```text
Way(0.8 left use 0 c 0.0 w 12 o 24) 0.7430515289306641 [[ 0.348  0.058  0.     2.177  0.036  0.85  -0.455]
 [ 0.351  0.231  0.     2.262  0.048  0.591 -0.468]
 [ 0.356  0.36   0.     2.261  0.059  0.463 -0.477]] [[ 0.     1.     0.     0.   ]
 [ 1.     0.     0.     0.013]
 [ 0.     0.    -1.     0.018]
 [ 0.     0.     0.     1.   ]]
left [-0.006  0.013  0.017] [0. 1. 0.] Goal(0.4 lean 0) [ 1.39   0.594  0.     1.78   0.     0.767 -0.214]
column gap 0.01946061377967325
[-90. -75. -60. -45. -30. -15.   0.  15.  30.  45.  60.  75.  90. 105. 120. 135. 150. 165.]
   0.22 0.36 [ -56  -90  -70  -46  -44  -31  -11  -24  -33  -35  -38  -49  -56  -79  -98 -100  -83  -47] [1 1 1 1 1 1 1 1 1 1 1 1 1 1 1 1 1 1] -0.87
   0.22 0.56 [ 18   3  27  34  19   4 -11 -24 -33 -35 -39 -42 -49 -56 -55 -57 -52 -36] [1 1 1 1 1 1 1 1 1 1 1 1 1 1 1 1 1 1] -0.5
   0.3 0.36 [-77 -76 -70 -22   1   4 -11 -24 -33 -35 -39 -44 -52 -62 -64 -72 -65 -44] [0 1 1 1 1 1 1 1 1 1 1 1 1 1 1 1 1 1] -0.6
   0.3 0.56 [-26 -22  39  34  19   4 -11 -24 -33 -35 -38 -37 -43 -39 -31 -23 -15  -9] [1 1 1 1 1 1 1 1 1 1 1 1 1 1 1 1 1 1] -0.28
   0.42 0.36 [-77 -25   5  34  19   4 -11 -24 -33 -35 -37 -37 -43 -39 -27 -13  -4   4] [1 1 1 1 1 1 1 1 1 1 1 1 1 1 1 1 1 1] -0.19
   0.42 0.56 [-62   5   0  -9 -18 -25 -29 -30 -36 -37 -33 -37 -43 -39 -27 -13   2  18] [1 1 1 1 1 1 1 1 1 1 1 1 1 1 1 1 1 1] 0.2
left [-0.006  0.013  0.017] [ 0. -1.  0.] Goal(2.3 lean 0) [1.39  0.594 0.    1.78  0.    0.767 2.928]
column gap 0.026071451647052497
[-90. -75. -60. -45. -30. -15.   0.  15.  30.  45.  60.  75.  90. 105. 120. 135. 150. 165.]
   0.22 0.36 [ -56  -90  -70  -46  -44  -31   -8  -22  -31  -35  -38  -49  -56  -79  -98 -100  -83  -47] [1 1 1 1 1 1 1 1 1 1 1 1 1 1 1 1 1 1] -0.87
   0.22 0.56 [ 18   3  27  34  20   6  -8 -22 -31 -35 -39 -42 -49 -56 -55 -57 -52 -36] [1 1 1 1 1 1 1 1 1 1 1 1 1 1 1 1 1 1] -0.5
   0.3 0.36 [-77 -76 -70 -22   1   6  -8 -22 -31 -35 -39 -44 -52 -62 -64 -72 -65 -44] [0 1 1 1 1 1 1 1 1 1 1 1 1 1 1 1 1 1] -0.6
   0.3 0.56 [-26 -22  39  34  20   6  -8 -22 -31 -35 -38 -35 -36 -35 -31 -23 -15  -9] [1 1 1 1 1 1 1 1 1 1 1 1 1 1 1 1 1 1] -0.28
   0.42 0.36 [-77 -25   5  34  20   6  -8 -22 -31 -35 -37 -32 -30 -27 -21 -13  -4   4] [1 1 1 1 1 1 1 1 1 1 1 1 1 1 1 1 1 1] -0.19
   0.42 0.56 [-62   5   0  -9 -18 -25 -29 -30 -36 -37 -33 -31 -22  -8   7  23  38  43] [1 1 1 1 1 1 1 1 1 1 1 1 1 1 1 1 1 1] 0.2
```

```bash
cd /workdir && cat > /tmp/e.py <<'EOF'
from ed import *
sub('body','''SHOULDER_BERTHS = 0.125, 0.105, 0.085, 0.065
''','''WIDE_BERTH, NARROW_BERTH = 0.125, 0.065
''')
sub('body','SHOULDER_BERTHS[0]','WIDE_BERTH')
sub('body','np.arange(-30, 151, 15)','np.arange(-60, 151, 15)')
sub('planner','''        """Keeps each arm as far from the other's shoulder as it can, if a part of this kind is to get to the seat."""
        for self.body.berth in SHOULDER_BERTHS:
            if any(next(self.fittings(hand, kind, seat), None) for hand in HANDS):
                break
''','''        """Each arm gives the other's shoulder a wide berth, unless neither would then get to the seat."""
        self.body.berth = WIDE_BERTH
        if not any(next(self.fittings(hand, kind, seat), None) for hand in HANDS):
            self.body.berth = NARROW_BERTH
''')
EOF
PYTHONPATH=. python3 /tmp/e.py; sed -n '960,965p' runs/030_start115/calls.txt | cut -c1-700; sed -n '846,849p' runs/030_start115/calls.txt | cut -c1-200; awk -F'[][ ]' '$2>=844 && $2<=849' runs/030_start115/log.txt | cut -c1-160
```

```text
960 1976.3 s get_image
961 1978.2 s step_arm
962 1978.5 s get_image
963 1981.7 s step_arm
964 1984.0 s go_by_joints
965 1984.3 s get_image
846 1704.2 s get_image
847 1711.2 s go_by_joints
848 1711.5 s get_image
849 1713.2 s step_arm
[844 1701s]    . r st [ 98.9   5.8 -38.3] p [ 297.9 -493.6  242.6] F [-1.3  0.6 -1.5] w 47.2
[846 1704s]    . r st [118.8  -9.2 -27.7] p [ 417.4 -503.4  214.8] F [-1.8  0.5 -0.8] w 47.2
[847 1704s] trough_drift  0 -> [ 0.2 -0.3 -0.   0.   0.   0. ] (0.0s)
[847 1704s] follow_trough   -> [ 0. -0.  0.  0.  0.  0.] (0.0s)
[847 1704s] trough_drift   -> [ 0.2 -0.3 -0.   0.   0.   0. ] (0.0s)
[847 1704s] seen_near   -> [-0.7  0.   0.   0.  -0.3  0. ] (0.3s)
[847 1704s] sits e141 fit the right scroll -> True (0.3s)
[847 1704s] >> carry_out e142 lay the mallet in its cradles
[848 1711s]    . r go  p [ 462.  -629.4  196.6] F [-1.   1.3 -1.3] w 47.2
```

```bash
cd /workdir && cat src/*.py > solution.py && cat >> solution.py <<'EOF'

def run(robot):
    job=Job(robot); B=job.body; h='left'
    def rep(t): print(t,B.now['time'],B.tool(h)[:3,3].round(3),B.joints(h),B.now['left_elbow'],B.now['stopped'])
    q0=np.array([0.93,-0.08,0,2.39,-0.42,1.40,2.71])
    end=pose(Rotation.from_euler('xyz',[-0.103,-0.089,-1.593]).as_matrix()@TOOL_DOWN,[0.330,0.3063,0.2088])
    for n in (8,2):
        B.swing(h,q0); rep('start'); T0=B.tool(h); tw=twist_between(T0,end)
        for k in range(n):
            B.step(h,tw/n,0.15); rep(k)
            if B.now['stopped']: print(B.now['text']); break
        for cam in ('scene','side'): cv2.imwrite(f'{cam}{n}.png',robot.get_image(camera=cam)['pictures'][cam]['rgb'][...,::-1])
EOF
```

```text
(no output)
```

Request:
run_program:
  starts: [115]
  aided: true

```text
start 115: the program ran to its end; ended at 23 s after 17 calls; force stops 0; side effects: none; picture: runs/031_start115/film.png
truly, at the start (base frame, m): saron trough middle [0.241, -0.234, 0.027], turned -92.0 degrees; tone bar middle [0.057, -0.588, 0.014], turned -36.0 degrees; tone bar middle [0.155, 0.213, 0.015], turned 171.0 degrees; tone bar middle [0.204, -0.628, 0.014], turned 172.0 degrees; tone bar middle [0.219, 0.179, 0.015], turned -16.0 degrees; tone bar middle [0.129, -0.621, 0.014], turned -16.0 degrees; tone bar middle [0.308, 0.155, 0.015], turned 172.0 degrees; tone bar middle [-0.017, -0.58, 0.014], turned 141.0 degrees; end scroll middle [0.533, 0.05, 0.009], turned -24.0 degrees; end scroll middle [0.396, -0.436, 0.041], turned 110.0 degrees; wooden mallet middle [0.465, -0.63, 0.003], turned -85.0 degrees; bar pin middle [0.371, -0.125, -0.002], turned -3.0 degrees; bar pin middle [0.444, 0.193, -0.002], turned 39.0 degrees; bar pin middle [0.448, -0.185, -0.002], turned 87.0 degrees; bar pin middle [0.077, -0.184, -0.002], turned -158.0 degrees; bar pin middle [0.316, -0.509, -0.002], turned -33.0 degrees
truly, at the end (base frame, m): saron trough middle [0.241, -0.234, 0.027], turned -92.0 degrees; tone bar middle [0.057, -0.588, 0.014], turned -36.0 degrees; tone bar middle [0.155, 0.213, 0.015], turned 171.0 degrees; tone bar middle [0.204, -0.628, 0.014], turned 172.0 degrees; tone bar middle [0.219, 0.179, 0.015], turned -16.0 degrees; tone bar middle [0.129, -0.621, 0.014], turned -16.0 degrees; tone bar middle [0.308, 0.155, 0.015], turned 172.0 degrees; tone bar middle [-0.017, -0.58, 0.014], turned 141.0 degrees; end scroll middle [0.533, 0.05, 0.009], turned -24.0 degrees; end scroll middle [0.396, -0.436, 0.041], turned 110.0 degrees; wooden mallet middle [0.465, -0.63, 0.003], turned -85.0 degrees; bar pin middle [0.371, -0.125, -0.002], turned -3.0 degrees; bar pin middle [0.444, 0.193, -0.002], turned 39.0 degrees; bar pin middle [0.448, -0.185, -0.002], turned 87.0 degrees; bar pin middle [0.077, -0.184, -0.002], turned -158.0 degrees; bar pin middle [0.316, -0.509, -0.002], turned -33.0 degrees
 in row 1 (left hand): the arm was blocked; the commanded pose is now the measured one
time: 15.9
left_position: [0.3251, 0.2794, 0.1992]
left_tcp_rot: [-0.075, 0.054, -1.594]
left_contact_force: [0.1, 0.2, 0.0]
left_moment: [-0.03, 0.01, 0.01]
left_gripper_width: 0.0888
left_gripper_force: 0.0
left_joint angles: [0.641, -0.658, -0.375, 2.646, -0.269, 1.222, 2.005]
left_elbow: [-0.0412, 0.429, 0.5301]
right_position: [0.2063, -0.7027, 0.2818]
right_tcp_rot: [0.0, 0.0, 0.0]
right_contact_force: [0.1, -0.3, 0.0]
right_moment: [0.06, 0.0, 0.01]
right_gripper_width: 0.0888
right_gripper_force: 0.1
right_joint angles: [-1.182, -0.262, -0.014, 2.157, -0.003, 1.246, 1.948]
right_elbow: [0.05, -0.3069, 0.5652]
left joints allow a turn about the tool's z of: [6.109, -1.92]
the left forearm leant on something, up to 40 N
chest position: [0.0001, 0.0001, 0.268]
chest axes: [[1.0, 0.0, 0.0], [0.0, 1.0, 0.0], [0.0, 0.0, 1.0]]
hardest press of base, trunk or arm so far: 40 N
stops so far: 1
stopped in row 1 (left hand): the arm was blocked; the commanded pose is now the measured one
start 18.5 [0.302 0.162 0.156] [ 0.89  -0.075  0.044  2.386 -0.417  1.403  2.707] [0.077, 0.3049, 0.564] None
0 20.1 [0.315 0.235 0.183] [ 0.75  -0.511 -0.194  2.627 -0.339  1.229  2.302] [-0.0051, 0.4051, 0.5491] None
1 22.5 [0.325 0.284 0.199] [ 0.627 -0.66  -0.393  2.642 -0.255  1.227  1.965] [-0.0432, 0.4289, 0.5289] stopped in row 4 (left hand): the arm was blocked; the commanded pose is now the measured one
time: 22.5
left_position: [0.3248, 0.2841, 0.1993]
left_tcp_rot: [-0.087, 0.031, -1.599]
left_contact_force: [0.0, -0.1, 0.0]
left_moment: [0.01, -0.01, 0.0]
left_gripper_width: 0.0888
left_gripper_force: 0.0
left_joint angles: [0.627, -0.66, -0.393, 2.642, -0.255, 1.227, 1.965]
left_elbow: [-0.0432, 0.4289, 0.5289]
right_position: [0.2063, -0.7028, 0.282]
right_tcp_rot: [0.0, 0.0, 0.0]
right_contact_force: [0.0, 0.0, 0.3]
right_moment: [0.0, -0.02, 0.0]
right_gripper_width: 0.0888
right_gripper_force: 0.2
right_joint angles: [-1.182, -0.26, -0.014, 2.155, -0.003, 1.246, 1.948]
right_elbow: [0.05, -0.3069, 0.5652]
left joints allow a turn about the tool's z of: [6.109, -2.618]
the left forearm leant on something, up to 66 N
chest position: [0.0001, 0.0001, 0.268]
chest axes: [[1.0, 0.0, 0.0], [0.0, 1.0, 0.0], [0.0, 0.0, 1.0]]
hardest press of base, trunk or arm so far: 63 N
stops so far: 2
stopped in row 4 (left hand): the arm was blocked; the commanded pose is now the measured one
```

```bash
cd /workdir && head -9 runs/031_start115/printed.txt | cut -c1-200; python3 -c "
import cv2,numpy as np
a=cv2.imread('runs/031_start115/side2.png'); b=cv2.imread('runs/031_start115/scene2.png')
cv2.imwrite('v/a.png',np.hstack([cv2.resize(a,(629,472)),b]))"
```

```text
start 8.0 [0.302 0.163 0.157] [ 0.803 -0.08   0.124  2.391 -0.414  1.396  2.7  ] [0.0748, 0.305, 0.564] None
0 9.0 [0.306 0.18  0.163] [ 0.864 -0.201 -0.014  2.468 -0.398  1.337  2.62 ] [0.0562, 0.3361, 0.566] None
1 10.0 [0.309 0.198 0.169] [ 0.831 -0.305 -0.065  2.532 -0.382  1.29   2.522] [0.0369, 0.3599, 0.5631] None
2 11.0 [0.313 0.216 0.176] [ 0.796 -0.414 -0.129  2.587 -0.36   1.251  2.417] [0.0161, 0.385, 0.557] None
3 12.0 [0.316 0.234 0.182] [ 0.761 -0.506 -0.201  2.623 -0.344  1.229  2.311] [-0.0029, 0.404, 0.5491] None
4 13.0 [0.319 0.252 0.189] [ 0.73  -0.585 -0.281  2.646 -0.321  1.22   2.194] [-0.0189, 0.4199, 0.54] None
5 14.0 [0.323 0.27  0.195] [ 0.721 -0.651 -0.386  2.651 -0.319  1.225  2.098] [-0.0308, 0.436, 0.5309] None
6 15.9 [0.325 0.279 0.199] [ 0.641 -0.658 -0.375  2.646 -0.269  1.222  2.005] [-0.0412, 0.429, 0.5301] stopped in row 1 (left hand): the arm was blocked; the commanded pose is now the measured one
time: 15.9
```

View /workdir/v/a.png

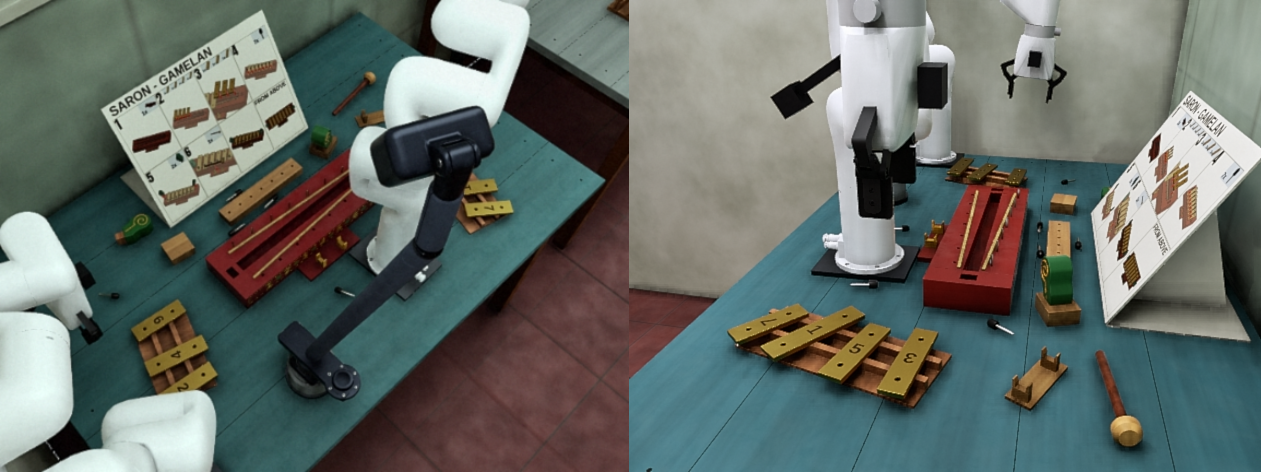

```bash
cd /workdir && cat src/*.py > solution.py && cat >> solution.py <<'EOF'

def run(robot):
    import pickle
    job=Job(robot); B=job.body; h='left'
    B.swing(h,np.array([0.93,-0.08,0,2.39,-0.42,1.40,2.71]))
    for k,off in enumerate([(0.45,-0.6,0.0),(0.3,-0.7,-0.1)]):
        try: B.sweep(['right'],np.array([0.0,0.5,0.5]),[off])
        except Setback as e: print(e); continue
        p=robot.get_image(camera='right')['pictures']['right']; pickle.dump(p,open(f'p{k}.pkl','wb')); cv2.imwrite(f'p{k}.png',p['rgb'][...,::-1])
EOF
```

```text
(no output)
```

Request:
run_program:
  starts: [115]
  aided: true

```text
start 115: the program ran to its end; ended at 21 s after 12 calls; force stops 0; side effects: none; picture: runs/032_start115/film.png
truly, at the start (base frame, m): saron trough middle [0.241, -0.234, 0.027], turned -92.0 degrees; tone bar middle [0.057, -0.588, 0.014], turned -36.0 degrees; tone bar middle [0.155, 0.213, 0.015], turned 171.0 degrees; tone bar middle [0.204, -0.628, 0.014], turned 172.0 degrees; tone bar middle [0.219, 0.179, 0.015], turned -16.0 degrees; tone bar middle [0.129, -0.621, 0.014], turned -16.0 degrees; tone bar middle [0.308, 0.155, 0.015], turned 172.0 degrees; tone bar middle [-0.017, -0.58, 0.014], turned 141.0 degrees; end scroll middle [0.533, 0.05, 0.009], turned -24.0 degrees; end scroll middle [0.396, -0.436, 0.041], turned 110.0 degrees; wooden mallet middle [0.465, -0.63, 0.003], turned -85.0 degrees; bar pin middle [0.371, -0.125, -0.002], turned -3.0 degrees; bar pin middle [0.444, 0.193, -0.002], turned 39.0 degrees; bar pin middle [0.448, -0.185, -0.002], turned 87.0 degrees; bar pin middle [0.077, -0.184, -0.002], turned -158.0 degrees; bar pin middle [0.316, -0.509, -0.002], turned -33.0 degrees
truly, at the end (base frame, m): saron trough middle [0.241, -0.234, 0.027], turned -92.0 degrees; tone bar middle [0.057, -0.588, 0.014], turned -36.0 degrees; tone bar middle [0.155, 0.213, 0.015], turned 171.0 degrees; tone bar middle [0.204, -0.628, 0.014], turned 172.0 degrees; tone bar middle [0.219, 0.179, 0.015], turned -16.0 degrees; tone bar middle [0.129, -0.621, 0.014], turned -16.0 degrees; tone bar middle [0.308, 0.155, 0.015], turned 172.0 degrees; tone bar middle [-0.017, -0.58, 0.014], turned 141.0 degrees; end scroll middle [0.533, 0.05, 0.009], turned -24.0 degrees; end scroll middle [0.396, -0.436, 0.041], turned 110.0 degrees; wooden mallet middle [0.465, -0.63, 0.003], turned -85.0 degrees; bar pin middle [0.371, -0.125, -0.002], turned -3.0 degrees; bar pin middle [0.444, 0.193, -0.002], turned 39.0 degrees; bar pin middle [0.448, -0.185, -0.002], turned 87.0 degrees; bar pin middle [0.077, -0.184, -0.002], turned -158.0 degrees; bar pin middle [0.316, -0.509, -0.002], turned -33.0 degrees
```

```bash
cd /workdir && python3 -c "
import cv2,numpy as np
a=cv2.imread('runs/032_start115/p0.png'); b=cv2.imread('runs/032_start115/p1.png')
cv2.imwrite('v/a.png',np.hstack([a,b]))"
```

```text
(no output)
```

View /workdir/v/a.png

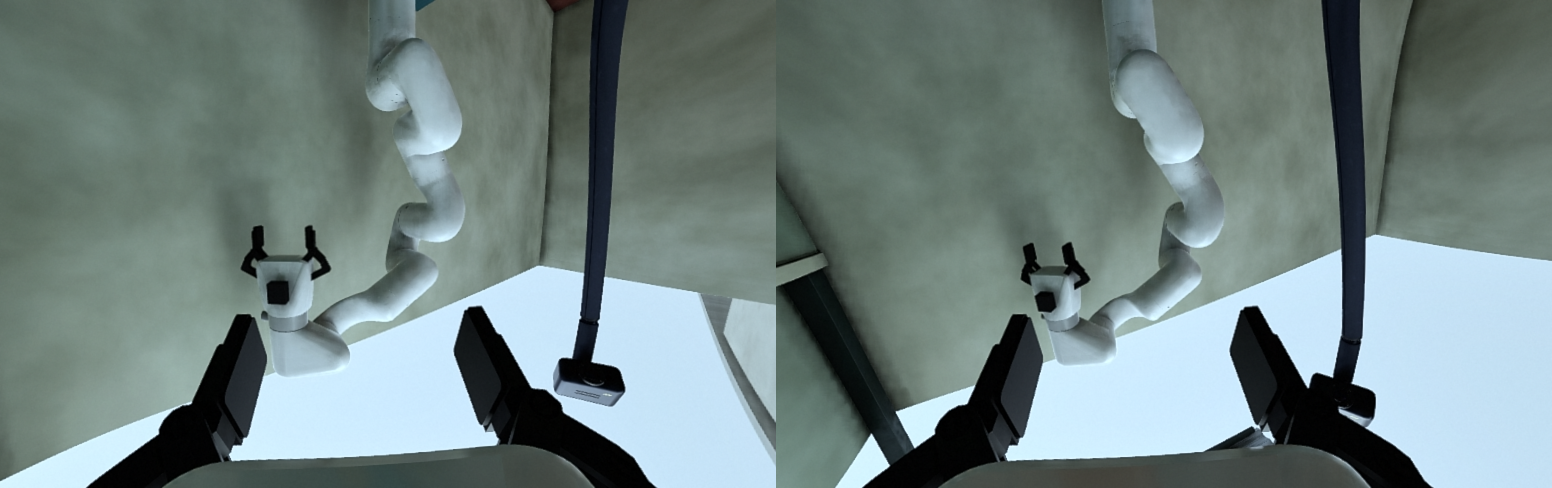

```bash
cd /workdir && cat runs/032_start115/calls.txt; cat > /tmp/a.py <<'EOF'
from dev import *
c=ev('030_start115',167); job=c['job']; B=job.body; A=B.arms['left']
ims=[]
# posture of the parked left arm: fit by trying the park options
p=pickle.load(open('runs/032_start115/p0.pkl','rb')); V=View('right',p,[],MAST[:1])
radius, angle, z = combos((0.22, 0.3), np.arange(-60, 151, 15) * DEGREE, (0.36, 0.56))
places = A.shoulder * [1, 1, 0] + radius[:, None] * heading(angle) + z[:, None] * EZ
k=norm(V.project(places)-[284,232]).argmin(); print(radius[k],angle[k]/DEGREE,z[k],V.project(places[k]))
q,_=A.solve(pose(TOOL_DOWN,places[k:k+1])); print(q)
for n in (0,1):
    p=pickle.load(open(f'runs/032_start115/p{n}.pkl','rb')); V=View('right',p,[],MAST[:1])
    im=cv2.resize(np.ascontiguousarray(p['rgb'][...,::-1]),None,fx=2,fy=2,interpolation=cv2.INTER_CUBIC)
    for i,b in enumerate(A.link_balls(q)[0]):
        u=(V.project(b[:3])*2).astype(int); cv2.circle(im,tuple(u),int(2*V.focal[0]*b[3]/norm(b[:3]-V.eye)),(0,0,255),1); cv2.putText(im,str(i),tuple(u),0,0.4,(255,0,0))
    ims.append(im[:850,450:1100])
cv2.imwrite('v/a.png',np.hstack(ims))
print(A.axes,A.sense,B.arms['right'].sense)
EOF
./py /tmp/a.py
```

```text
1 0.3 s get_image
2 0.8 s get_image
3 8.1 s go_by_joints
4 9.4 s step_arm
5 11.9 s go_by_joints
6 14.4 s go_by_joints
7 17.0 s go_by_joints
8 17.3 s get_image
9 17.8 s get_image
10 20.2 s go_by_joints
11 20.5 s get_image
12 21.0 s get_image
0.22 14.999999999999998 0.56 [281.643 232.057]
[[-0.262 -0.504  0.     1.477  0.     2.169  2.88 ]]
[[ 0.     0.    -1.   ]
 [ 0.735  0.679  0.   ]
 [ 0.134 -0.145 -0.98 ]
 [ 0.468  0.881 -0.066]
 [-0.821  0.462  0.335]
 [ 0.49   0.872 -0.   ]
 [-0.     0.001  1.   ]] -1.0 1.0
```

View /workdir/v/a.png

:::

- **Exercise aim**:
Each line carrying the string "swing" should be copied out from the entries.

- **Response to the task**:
        B.swing(h,q0); rep('start'); T0=B.tool(h); tw=twist_between(T0,end)
    B.swing(h,np.array([0.93,-0.08,0,2.39,-0.42,1.40,2.71]))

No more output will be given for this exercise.